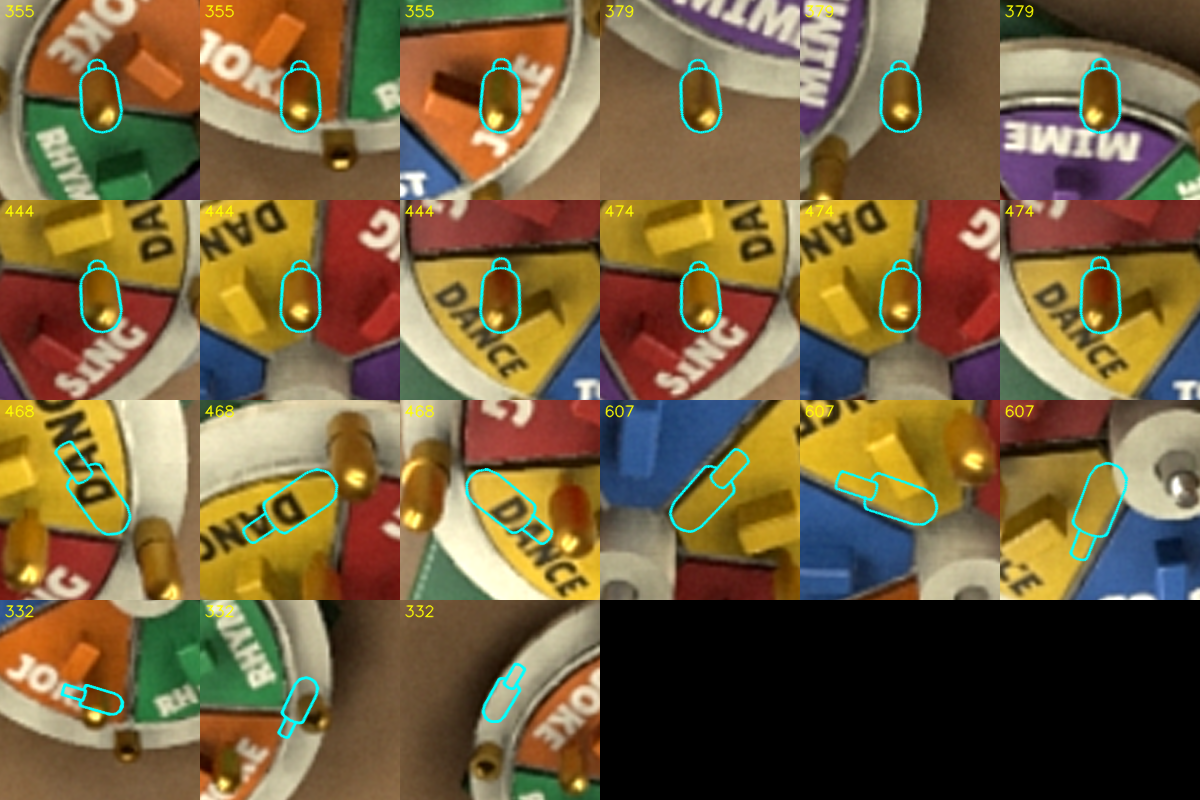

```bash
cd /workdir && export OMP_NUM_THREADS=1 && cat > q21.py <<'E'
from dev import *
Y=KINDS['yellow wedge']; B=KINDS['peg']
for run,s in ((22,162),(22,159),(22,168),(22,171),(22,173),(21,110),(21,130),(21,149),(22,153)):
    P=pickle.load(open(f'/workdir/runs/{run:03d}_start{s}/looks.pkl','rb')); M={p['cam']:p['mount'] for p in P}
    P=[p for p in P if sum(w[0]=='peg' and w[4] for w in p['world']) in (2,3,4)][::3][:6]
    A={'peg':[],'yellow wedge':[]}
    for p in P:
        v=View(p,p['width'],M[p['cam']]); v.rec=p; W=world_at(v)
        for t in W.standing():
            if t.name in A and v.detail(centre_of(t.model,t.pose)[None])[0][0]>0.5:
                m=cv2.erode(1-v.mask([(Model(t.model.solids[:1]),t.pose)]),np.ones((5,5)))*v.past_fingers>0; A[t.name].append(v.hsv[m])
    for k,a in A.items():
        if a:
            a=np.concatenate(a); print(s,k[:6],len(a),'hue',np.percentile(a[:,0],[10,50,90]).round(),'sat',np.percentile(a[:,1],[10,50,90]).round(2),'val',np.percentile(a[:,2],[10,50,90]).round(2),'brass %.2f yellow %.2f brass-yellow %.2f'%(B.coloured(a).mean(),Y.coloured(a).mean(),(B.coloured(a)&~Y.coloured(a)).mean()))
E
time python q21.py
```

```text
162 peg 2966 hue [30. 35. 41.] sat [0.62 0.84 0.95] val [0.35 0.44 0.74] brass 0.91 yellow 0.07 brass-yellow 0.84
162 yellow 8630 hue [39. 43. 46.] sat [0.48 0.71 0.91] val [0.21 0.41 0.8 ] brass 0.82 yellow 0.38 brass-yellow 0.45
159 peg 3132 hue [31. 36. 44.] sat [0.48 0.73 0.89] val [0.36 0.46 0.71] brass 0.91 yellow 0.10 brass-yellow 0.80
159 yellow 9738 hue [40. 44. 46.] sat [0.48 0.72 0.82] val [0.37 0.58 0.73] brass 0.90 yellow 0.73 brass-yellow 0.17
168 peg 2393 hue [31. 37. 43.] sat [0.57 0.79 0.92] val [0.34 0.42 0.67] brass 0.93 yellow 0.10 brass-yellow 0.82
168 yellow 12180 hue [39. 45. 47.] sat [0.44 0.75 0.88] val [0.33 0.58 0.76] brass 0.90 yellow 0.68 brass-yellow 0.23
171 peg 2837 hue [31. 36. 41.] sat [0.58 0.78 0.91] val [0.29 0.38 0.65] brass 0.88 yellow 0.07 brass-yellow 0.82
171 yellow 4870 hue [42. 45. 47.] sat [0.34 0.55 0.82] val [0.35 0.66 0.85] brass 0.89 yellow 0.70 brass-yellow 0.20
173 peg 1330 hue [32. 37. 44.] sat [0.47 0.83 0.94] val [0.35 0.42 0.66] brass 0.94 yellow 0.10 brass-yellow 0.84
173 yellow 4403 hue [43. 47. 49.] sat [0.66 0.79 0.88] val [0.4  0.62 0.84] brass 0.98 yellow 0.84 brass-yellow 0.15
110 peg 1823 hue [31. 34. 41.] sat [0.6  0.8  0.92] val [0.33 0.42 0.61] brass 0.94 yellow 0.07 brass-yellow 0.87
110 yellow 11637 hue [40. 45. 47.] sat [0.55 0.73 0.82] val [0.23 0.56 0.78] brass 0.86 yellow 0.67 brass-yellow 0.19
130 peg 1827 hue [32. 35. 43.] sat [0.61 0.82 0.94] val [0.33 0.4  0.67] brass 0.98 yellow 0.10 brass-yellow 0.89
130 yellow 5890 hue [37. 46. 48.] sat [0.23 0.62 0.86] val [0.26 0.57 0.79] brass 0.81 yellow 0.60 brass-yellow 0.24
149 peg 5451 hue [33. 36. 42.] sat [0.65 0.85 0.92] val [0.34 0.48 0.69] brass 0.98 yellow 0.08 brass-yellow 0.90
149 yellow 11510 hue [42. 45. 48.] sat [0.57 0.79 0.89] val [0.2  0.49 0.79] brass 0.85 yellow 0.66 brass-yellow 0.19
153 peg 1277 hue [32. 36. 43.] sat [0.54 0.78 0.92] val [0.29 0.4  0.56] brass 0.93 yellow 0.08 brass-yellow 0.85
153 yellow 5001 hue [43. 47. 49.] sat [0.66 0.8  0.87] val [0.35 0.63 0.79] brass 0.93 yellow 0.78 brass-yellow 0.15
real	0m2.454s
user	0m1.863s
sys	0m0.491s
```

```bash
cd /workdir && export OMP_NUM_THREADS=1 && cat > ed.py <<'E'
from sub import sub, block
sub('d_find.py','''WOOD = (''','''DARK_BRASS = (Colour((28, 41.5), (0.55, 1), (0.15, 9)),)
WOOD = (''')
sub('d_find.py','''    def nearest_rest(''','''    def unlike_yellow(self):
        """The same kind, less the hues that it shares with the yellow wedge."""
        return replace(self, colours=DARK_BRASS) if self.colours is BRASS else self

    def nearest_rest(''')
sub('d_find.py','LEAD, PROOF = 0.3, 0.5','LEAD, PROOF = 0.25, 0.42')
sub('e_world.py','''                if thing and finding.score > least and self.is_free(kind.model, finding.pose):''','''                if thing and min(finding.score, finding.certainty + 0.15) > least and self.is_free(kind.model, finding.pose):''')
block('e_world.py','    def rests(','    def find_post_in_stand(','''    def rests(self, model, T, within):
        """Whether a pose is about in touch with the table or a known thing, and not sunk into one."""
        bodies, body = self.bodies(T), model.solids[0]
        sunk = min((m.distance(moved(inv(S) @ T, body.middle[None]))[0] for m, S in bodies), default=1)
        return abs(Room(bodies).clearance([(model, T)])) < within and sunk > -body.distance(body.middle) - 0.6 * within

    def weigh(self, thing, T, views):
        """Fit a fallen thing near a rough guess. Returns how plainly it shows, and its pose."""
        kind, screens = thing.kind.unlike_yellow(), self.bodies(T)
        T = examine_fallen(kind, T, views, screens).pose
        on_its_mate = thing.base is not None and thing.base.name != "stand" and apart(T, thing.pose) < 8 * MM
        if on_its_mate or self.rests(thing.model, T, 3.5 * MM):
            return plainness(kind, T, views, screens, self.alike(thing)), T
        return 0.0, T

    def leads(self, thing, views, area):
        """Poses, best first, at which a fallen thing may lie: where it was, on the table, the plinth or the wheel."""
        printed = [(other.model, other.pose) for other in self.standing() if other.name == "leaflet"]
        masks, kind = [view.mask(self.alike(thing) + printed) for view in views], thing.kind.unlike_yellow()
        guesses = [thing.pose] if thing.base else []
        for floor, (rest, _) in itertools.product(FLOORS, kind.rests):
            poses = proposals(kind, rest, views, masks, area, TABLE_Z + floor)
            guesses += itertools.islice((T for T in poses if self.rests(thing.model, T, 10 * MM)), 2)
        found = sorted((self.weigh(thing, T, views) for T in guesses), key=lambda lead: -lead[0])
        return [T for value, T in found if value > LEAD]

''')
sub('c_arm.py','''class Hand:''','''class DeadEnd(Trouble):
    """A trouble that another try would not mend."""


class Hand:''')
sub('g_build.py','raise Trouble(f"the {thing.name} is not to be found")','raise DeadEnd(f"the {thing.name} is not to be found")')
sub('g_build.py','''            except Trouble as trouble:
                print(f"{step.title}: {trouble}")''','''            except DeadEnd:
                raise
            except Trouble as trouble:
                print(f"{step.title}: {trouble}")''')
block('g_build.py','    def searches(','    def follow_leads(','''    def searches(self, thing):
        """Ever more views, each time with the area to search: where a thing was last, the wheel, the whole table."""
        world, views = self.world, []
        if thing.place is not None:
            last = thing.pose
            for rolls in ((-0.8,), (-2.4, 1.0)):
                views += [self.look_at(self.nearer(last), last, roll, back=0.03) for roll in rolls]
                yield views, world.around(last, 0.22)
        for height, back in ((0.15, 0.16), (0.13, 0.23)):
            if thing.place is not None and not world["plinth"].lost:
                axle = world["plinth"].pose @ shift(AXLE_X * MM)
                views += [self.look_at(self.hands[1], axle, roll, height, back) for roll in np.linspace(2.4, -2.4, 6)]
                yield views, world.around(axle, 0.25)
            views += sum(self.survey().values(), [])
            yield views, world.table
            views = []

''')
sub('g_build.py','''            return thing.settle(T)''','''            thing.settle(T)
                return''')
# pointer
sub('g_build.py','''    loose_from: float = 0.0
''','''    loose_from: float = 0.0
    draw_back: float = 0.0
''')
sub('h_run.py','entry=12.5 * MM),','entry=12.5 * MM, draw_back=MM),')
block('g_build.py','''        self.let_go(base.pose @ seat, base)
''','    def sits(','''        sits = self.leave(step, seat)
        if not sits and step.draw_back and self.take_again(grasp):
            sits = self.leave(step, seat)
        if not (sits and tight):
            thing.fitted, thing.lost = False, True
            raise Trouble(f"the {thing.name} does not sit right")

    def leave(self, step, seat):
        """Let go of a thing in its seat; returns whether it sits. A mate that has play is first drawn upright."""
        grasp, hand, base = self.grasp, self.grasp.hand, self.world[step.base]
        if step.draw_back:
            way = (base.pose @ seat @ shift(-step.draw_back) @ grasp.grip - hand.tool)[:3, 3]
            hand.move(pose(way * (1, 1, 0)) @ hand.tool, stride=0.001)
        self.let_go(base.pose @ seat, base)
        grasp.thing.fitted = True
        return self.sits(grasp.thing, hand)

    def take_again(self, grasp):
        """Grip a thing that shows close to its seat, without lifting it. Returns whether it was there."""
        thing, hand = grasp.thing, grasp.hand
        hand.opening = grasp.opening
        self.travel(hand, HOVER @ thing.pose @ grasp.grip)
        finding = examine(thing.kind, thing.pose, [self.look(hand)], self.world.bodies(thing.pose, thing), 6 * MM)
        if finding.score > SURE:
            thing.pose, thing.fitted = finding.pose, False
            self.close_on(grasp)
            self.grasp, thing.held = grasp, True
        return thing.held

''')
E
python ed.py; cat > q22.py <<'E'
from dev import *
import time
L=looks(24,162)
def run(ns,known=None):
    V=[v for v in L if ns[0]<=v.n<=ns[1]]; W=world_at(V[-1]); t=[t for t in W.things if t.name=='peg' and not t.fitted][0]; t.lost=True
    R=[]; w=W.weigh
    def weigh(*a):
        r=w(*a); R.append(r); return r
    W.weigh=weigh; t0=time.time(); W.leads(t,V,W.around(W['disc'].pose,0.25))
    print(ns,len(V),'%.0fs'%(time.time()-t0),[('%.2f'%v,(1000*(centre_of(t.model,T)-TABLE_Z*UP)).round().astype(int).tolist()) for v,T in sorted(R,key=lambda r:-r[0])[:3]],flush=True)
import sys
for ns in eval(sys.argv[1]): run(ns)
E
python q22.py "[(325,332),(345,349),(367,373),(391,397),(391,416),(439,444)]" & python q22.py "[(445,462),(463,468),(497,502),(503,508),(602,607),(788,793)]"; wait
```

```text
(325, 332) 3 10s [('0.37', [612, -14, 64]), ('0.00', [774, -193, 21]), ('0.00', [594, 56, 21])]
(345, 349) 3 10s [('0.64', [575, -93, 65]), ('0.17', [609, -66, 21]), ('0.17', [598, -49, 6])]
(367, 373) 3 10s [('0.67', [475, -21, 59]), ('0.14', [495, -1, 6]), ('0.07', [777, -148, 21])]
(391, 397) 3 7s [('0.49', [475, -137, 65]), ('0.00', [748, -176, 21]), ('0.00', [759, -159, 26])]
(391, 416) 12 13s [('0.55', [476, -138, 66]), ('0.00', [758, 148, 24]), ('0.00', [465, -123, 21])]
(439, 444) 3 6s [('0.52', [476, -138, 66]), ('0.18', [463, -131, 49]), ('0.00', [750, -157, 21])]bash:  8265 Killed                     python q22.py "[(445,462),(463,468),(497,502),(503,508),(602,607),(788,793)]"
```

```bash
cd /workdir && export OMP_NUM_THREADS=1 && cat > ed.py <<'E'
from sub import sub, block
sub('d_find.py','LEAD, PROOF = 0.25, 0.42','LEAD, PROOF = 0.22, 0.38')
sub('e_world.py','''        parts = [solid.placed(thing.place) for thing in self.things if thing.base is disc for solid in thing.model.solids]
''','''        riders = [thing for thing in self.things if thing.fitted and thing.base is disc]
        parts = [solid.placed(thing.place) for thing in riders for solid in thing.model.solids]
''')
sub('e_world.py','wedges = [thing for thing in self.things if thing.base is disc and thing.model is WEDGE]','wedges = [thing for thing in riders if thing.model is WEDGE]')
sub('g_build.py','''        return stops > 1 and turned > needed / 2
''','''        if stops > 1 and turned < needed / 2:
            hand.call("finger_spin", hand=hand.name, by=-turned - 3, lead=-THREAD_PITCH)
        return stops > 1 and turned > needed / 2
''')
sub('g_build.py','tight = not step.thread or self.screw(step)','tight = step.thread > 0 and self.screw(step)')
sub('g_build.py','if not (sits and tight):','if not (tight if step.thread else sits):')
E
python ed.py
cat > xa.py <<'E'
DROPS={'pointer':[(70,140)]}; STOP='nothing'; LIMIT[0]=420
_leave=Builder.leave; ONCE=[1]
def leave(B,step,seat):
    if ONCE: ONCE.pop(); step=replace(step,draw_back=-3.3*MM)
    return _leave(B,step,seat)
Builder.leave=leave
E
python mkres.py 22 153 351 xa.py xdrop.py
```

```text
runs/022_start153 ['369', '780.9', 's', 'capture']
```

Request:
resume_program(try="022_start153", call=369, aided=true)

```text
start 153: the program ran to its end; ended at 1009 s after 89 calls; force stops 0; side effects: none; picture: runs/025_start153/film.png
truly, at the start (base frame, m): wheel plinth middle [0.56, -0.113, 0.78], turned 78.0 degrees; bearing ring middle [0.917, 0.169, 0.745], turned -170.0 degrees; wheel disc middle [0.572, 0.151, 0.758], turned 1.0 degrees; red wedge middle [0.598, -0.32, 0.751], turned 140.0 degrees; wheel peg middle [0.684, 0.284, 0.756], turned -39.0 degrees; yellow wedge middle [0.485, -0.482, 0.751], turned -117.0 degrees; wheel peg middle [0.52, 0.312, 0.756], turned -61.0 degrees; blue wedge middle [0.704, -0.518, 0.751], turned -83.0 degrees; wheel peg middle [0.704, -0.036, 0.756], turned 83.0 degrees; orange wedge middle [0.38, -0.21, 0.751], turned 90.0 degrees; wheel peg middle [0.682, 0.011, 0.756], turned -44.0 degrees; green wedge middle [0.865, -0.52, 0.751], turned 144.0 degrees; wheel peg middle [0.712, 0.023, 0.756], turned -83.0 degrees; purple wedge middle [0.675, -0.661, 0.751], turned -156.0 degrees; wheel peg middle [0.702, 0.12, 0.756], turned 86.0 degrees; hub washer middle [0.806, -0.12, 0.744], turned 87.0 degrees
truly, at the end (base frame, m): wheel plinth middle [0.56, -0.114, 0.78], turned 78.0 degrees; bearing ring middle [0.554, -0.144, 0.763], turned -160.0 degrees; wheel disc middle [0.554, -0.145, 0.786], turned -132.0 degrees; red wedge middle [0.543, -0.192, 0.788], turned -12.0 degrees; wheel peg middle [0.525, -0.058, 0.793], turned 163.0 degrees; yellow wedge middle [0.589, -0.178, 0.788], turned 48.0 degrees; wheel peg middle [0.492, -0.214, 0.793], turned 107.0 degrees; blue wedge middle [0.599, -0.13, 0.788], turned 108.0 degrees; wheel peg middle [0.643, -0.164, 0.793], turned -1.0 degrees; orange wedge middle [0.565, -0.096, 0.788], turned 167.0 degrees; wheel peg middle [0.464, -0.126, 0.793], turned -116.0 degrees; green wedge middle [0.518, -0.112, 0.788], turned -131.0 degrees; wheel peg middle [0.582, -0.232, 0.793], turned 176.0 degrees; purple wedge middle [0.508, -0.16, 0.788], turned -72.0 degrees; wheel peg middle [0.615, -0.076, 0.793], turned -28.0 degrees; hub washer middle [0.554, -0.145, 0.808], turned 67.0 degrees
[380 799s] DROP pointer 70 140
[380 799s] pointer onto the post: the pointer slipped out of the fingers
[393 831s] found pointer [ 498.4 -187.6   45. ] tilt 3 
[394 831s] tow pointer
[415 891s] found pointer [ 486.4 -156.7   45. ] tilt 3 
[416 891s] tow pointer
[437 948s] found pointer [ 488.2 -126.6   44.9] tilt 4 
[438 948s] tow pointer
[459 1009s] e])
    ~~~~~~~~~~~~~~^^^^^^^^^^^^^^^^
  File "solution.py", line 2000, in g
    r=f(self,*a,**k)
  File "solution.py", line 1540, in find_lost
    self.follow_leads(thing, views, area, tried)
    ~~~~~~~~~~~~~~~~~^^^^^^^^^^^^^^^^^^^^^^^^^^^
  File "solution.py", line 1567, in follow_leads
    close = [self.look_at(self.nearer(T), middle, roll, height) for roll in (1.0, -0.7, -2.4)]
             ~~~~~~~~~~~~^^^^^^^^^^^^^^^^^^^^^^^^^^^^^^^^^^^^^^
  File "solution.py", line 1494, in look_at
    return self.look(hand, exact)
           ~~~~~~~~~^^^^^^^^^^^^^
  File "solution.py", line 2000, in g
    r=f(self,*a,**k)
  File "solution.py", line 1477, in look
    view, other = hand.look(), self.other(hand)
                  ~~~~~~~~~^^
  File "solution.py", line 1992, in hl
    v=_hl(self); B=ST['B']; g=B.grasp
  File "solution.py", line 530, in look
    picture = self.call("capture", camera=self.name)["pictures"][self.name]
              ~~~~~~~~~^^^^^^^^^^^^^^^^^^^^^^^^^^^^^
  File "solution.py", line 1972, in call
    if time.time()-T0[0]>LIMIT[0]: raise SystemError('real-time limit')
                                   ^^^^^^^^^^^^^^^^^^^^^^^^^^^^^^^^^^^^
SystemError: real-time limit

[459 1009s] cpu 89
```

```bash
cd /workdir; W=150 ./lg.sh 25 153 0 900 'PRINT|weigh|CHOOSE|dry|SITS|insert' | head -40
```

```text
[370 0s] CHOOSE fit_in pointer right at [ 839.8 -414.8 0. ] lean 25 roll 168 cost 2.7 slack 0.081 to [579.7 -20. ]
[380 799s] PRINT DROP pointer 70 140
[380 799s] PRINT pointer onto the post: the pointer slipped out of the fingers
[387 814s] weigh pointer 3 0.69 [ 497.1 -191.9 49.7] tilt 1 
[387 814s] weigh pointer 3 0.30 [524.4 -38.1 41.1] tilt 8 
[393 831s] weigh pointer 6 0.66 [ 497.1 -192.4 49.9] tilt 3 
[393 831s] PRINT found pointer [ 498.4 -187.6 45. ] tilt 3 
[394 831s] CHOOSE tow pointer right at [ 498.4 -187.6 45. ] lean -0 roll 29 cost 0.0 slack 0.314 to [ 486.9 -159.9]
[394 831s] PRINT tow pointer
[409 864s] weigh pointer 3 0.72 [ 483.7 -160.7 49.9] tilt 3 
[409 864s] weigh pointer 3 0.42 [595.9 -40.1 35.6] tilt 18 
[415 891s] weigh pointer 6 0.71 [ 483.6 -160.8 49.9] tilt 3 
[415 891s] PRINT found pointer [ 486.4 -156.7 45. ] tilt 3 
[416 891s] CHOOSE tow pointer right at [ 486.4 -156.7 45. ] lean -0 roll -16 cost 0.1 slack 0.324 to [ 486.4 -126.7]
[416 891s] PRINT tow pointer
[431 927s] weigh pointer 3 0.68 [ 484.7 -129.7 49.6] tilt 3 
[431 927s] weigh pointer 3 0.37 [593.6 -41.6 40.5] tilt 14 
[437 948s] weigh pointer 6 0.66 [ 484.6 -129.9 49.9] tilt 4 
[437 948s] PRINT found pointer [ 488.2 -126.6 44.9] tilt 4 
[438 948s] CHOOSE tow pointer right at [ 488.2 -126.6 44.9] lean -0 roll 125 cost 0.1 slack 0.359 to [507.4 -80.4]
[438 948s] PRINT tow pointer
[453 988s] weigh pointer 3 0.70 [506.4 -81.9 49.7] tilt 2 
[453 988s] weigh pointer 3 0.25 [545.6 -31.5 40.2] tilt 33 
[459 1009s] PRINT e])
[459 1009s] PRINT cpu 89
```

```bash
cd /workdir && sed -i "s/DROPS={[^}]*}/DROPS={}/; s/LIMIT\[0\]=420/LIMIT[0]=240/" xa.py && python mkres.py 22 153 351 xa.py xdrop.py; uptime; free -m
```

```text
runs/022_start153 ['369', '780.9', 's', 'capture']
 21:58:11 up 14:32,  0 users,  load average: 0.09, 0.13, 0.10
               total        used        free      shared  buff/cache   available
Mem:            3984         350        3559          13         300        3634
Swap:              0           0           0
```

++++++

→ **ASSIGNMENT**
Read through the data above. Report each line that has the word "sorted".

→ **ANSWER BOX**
        found = sorted((self.weigh(thing, T, views) for T in guesses), key=lambda lead: -lead[0])
    print(ns,len(V),'%.0fs'%(time.time()-t0),[('%.2f'%v,(1000*(centre_of(t.model,T)-TABLE_Z*UP)).round().astype(int).tolist()) for v,T in sorted(R,key=lambda r:-r[0])[:3]],flush=True)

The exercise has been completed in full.